Pourquoi la cybersécurité est essentielle pour les associations à but non lucratif

Les associations à but non lucratif détiennent des données sensibles et disposent souvent de ressources insuffisantes en matière de sécurité. Voici pourquoi elles sont ciblées et à quoi ressemble une défense proportionnée.

Red Sift
Published: June 7, 2024·Updated: June 18, 2024·8 min read

Save the Children, symbole d'espoir et de changement, se consacre depuis plus d'un siècle à l'amélioration de la vie des enfants. Fondée à Londres, l'organisation est aujourd'hui présente dans 29 pays, emploie 844 collaborateurs au Royaume-Uni et mobilise plus de 3600 bénévoles officiels.
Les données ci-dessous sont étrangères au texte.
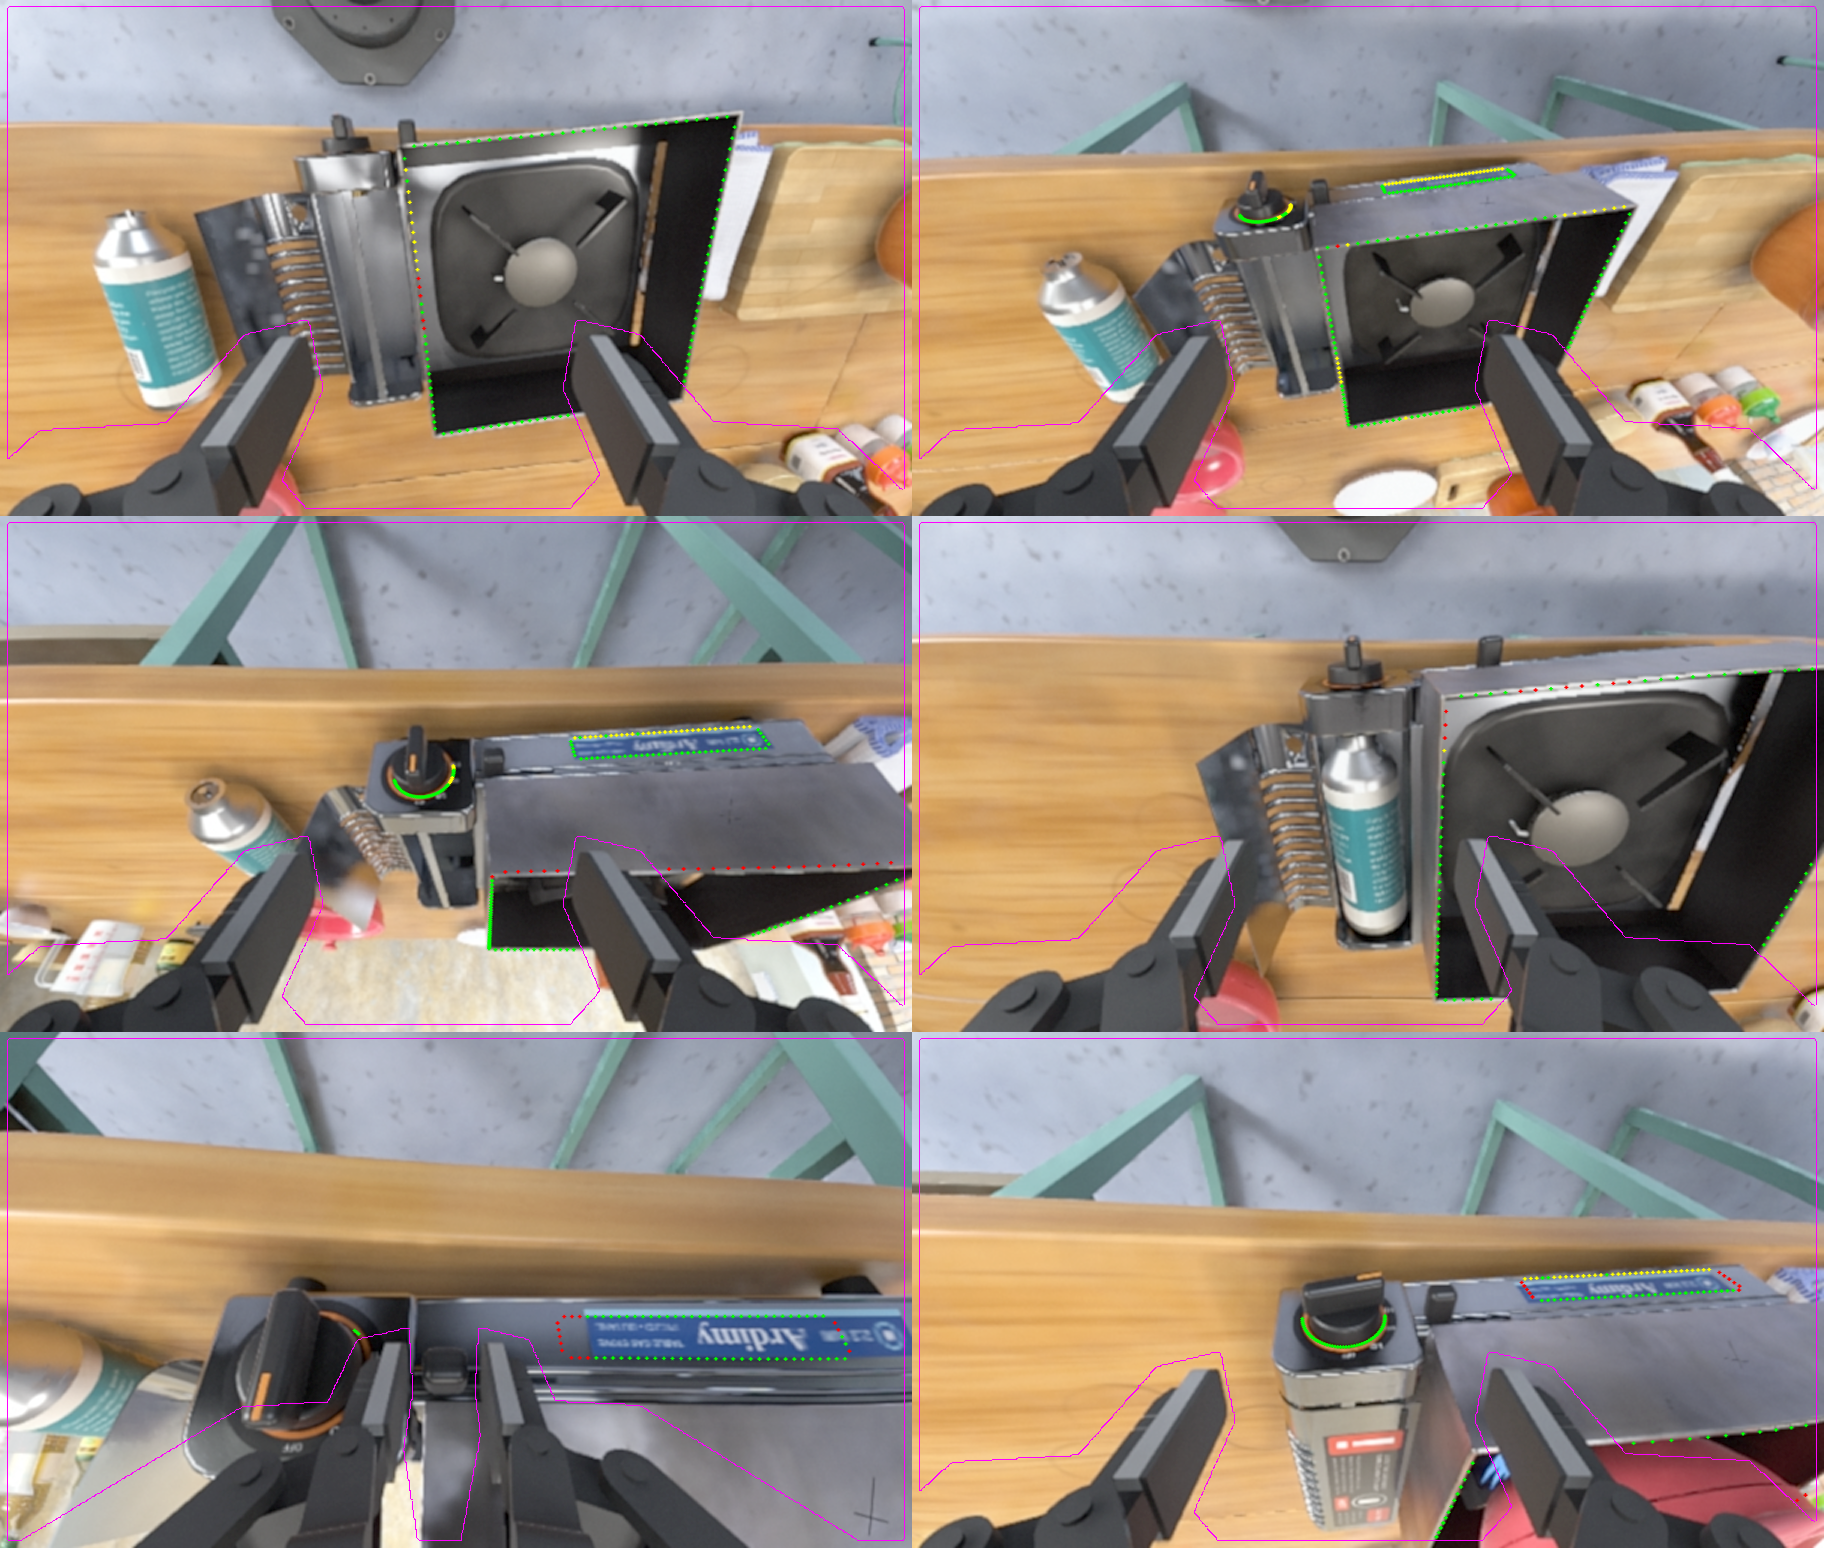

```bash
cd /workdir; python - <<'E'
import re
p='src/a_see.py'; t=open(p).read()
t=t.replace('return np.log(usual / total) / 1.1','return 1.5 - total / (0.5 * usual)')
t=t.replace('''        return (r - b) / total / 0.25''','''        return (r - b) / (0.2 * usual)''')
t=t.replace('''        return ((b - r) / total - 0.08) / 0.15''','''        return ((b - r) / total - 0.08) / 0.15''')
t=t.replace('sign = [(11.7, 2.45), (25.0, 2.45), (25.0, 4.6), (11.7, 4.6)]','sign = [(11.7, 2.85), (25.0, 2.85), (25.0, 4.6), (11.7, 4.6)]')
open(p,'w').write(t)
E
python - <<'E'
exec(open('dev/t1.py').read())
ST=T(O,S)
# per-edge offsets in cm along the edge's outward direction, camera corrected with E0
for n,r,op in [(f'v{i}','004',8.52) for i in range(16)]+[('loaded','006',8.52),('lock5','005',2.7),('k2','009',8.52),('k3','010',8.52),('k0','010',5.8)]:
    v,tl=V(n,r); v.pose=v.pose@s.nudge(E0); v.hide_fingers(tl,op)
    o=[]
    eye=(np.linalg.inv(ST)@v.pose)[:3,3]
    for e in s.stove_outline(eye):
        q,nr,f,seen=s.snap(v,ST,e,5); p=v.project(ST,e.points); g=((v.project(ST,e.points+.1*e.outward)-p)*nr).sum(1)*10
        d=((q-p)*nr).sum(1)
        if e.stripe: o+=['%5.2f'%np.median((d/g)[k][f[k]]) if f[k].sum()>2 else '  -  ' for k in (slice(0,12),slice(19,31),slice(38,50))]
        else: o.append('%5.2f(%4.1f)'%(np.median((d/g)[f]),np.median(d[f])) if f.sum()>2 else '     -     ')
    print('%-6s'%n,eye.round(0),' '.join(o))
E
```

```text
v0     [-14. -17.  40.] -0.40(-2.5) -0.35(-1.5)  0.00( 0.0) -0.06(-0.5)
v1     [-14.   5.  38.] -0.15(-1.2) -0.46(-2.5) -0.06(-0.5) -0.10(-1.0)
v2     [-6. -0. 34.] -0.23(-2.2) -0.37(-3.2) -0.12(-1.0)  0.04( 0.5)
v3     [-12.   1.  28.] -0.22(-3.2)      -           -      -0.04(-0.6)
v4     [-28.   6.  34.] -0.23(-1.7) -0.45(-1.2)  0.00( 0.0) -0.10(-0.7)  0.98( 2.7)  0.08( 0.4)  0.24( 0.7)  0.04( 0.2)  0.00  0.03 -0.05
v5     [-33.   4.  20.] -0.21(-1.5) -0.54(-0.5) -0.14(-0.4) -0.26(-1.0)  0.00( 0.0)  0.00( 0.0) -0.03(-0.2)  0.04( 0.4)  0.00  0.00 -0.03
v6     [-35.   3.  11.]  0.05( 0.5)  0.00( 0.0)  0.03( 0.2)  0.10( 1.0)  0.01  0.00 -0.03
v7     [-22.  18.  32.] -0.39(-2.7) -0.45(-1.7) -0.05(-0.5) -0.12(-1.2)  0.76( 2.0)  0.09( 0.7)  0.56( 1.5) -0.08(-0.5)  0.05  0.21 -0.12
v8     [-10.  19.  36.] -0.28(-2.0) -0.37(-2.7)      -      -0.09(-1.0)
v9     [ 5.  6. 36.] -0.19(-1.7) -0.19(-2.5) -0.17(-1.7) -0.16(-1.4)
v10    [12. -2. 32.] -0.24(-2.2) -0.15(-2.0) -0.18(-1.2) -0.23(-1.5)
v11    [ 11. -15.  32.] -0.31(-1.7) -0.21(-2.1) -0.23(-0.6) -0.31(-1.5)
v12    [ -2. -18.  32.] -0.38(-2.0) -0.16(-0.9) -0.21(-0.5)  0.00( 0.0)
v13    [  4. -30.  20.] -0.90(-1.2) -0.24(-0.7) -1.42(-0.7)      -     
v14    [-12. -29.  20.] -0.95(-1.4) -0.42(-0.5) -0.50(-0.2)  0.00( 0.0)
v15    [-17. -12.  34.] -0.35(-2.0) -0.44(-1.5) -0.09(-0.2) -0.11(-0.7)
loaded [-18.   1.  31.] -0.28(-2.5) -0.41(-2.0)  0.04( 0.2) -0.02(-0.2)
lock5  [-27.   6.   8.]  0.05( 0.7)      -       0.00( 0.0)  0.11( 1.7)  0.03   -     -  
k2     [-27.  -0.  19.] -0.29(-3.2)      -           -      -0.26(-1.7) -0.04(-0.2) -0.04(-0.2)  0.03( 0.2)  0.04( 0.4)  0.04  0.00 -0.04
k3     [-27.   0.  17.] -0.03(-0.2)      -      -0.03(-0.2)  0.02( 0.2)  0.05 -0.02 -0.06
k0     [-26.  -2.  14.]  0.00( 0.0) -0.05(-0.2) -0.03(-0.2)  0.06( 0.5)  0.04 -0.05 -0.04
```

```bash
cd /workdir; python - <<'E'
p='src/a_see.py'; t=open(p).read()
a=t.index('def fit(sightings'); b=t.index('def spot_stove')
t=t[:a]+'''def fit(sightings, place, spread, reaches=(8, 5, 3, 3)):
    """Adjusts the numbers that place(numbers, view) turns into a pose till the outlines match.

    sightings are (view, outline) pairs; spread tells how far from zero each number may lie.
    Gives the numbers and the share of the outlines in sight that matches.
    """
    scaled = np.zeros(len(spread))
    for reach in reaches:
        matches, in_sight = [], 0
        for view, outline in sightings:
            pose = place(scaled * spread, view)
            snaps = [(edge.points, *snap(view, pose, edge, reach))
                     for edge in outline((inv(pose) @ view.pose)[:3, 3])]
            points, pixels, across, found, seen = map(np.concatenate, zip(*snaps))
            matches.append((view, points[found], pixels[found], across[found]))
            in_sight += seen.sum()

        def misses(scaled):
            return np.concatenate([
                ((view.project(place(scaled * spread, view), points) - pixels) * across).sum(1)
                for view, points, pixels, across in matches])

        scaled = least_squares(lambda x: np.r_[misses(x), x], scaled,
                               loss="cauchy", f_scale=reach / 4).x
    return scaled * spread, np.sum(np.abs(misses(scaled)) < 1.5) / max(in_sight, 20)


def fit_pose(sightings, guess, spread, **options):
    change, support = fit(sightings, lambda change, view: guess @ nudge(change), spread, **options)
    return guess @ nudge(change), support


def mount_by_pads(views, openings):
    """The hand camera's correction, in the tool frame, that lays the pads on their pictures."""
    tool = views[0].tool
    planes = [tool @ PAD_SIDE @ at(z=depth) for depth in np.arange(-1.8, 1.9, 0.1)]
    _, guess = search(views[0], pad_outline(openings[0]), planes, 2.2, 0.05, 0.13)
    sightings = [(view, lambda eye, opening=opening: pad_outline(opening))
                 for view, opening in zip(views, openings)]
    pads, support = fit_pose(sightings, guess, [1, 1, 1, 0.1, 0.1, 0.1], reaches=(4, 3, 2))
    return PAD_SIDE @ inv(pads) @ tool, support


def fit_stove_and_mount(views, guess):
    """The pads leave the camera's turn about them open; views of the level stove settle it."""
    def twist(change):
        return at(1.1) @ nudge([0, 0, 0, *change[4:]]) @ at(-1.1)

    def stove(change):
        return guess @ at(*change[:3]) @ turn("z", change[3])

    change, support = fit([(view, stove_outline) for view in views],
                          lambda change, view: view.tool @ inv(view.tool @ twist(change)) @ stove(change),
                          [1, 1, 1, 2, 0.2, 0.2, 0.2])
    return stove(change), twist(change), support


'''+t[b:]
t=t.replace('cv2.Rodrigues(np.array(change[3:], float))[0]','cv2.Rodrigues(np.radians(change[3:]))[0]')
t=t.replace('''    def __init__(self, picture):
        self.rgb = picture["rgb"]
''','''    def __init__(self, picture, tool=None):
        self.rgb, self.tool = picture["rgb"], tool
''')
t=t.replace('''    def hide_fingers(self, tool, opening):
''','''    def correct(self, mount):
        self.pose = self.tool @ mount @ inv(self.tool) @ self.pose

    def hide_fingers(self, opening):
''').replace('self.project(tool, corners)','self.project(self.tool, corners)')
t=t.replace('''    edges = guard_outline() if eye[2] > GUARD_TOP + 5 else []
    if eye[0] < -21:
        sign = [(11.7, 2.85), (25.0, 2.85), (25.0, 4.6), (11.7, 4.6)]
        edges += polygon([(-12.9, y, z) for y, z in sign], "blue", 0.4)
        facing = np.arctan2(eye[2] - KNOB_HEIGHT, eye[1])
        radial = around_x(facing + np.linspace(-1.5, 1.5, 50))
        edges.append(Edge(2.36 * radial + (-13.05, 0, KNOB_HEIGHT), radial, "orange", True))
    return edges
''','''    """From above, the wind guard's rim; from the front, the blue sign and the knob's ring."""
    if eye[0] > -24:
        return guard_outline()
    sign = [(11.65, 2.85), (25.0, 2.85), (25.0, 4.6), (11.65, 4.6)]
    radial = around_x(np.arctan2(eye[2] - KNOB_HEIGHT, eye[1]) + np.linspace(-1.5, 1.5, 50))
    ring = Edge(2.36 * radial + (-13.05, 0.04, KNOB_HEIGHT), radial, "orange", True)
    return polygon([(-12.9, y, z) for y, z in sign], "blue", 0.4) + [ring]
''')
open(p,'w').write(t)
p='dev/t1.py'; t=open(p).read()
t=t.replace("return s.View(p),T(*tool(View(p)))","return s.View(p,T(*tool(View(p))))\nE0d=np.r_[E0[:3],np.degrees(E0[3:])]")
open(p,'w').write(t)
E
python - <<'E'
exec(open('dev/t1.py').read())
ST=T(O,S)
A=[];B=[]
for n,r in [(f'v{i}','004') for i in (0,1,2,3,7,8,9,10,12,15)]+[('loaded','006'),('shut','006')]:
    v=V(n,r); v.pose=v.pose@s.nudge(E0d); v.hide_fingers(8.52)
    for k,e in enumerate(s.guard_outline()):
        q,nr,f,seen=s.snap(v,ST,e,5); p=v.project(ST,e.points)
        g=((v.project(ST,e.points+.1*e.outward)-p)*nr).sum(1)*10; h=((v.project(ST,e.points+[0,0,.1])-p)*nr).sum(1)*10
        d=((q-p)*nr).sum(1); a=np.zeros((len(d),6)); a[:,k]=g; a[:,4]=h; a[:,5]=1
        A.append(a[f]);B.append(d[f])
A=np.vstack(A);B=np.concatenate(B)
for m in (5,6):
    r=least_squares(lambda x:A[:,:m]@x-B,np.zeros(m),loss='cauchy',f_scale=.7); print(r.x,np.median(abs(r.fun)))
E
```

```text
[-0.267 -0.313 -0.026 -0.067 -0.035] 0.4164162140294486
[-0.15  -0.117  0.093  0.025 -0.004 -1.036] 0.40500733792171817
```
Alors que des associations comme Save the Children poursuivent leur mission, elles font face à un éventail de défis en cybersécurité de plus en plus important.

Dans cet article, nous examinons ces enjeux et explorons des solutions grâce aux éclairages de Gareth Packham, Directeur de la sécurité de l'information et de la protection des données chez Save the Children International (SCI), et de Sean Costigan, Directeur général de la stratégie de résilience chez Red Sift.

Regardez la discussion instructive entre Sean et Gareth ici.

Le paysage de la cybersécurité pour les associations à but non lucratif

Les associations et organismes à but non lucratif poursuivent leur transformation numérique tout en traitant d'importantes quantités de données sensibles, notamment des informations personnelles (PII) et financières concernant leurs donateurs, bénéficiaires et employés. Protéger ces données est essentiel non seulement pour préserver la confiance, mais aussi pour respecter les réglementations nationales et internationales en matière de protection des données, comme le RGPD. Cependant, les contraintes opérationnelles propres aux associations, telles que des budgets et des ressources limités, font de la cybersécurité un défi considérable.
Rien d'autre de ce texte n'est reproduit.